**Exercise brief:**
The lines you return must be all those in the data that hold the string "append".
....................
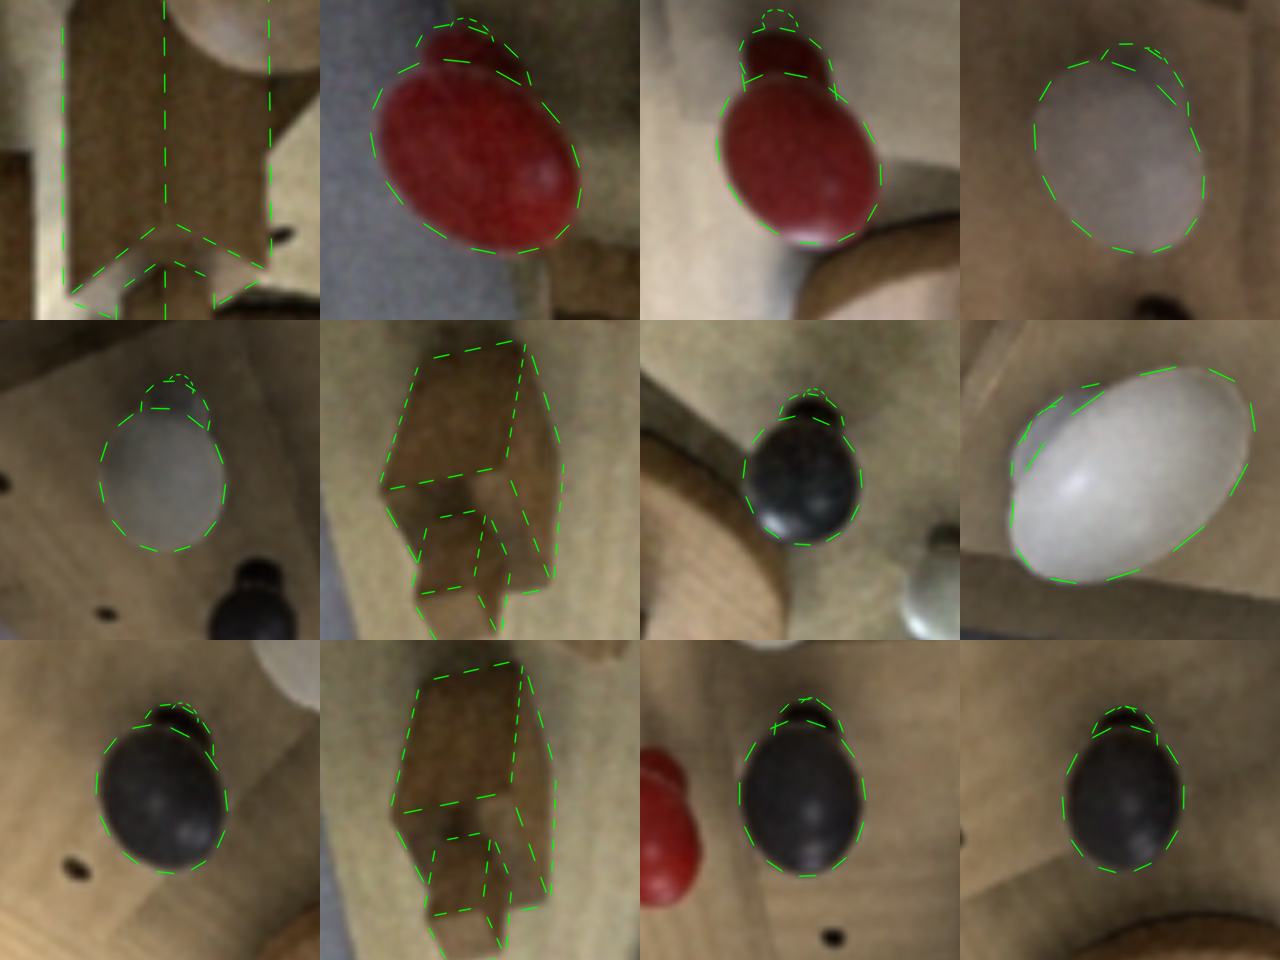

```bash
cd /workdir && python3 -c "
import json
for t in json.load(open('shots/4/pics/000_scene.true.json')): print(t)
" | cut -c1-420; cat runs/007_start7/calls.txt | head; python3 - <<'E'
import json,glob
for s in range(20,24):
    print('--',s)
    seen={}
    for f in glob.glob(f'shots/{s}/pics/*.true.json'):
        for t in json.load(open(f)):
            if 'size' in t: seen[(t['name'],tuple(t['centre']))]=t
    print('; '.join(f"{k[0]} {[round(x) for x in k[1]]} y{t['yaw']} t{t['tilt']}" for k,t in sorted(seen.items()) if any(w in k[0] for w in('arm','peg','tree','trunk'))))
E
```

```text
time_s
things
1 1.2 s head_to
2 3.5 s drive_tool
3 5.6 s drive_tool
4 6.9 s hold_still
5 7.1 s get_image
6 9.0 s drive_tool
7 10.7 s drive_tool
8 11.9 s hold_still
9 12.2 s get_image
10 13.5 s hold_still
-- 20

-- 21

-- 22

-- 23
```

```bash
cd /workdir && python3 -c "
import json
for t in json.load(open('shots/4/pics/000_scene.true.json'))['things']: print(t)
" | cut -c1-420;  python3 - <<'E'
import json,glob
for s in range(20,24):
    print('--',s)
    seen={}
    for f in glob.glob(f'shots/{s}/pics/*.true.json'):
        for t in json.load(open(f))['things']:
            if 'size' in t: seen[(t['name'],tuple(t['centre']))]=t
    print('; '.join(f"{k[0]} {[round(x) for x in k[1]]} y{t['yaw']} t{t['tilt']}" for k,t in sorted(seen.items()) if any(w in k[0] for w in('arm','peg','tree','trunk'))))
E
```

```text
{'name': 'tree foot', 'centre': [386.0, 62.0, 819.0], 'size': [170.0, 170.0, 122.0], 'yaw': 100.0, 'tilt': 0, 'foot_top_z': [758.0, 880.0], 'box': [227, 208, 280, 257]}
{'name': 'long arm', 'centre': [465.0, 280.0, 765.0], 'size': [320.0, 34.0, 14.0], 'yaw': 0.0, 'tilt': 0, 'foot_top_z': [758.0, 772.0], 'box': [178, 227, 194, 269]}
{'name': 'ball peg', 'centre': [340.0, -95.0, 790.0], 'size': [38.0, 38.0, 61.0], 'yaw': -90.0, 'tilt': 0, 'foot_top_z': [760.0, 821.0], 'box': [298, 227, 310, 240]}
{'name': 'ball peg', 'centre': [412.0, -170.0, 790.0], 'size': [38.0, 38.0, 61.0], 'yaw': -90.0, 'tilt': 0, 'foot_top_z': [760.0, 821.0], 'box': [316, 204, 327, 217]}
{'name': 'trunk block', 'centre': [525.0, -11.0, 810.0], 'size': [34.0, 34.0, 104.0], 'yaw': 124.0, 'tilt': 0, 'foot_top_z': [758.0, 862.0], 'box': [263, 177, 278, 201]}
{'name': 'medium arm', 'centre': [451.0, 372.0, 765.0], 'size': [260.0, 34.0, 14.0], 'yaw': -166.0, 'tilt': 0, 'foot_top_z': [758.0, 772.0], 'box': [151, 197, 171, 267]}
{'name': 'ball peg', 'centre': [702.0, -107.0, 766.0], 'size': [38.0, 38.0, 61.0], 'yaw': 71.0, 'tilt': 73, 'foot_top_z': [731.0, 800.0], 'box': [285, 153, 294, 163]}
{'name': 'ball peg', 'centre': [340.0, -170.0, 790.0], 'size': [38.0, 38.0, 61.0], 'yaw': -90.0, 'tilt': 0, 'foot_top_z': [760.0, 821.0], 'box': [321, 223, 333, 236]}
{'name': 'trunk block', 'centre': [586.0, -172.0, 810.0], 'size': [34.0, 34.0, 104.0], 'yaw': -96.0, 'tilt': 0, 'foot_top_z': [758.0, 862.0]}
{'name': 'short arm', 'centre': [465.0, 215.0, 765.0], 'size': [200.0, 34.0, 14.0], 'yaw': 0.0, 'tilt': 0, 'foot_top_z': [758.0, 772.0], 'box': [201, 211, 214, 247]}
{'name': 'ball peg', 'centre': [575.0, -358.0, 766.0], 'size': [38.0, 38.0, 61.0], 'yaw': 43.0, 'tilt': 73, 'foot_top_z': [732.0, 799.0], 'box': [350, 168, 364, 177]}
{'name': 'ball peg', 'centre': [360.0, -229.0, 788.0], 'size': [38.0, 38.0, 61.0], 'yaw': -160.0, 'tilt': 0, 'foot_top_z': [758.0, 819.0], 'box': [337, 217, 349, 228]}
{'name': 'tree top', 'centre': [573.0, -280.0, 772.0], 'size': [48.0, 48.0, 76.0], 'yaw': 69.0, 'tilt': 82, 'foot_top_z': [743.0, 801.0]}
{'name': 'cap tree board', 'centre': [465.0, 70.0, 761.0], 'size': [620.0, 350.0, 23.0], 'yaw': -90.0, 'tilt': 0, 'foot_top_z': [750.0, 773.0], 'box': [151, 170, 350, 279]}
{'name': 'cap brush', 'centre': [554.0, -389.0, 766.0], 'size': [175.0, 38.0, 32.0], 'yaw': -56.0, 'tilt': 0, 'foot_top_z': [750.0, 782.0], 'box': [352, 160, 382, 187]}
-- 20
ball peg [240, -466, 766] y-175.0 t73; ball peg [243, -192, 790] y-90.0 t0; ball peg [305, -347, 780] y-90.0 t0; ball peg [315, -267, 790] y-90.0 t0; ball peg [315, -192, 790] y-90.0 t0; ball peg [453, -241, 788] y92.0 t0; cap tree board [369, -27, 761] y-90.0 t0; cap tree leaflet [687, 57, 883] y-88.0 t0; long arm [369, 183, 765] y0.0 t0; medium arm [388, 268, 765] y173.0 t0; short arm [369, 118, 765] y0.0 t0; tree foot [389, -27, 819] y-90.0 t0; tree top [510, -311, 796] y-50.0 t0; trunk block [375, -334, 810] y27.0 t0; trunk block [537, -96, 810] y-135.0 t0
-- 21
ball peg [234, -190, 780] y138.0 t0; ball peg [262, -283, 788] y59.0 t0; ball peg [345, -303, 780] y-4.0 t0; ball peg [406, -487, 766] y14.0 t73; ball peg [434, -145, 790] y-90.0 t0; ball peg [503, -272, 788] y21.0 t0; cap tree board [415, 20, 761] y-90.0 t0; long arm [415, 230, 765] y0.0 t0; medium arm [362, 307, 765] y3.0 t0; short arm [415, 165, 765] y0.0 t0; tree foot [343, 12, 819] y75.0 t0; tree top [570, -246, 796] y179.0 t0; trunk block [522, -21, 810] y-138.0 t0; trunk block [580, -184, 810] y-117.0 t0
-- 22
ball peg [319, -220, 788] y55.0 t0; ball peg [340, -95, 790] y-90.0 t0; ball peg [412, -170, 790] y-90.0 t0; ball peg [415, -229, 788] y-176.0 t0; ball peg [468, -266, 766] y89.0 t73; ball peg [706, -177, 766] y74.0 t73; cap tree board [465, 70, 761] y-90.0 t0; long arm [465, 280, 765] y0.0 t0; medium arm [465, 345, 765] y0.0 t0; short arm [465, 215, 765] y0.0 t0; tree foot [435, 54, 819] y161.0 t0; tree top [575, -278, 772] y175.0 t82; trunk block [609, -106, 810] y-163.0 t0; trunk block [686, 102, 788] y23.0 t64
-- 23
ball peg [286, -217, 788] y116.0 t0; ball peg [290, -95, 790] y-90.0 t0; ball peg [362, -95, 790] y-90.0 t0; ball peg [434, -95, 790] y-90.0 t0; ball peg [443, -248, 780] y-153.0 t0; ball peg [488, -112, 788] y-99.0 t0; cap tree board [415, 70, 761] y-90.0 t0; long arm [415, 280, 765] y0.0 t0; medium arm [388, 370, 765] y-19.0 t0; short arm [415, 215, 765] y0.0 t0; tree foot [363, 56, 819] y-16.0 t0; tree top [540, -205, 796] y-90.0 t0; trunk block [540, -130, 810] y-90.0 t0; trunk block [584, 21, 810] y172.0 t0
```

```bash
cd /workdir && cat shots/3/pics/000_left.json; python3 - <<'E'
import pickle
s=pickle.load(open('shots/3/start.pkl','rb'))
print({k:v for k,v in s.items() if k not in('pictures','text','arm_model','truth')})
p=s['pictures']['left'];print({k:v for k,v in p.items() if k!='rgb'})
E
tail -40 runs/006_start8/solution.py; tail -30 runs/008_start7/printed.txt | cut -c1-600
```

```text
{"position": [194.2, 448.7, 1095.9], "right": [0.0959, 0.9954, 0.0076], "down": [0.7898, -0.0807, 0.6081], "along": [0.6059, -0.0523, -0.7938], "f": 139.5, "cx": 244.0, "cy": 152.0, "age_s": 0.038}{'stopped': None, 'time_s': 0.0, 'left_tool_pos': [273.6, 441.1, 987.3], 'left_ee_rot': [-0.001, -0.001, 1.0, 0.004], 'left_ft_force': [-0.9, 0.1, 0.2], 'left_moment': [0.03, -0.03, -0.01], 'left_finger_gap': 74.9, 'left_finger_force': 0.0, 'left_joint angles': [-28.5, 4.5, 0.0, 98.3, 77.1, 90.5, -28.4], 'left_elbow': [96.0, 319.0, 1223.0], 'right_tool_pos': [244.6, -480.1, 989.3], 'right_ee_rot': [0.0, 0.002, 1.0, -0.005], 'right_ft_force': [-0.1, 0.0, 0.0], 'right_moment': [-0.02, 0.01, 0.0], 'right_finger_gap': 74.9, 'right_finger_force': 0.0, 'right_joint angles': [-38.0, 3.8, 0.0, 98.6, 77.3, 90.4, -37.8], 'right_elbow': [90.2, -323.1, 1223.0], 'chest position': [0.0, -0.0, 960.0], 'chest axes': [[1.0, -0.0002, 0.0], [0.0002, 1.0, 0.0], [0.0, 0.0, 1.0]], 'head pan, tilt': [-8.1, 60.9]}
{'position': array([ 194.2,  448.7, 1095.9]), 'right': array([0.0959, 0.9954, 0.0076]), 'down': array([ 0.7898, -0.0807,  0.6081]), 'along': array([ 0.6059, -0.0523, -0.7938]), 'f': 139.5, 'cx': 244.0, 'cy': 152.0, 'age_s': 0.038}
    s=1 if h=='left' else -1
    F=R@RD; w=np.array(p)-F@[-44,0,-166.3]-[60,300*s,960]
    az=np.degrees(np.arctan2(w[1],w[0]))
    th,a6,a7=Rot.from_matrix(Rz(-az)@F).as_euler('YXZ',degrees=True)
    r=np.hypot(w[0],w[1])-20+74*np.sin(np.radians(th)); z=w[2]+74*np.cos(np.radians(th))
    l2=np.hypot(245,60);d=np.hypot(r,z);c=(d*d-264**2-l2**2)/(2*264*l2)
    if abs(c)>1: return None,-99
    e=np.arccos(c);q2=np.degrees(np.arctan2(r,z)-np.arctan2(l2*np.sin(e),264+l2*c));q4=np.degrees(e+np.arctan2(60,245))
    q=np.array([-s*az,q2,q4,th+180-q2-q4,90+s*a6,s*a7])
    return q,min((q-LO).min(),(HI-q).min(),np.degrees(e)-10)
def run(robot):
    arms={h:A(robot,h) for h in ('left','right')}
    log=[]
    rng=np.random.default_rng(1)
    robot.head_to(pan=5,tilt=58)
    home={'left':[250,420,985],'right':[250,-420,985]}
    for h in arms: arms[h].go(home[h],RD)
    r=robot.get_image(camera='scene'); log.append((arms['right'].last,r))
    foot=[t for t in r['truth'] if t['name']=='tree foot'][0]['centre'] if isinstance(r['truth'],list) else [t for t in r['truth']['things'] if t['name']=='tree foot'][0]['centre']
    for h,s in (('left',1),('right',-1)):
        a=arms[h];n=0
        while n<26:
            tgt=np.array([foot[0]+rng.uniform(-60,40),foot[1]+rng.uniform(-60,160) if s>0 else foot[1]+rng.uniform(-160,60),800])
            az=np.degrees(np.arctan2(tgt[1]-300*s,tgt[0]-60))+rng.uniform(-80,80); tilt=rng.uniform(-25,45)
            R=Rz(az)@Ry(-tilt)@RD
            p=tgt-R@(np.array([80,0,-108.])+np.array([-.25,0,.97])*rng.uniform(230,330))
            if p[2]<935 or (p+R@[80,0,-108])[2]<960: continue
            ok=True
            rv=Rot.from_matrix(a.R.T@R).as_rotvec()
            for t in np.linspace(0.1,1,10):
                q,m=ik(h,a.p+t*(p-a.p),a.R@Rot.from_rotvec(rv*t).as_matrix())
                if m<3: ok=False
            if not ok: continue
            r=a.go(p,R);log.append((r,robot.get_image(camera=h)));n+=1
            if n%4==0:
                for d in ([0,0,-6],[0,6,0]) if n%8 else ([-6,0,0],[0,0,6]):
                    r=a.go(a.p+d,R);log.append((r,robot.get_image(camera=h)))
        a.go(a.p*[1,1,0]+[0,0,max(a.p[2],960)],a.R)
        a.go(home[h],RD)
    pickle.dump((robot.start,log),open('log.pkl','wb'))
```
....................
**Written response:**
    r=robot.get_image(camera='scene'); log.append((arms['right'].last,r))
            r=a.go(p,R);log.append((r,robot.get_image(camera=h)));n+=1
                    r=a.go(a.p+d,R);log.append((r,robot.get_image(camera=h)))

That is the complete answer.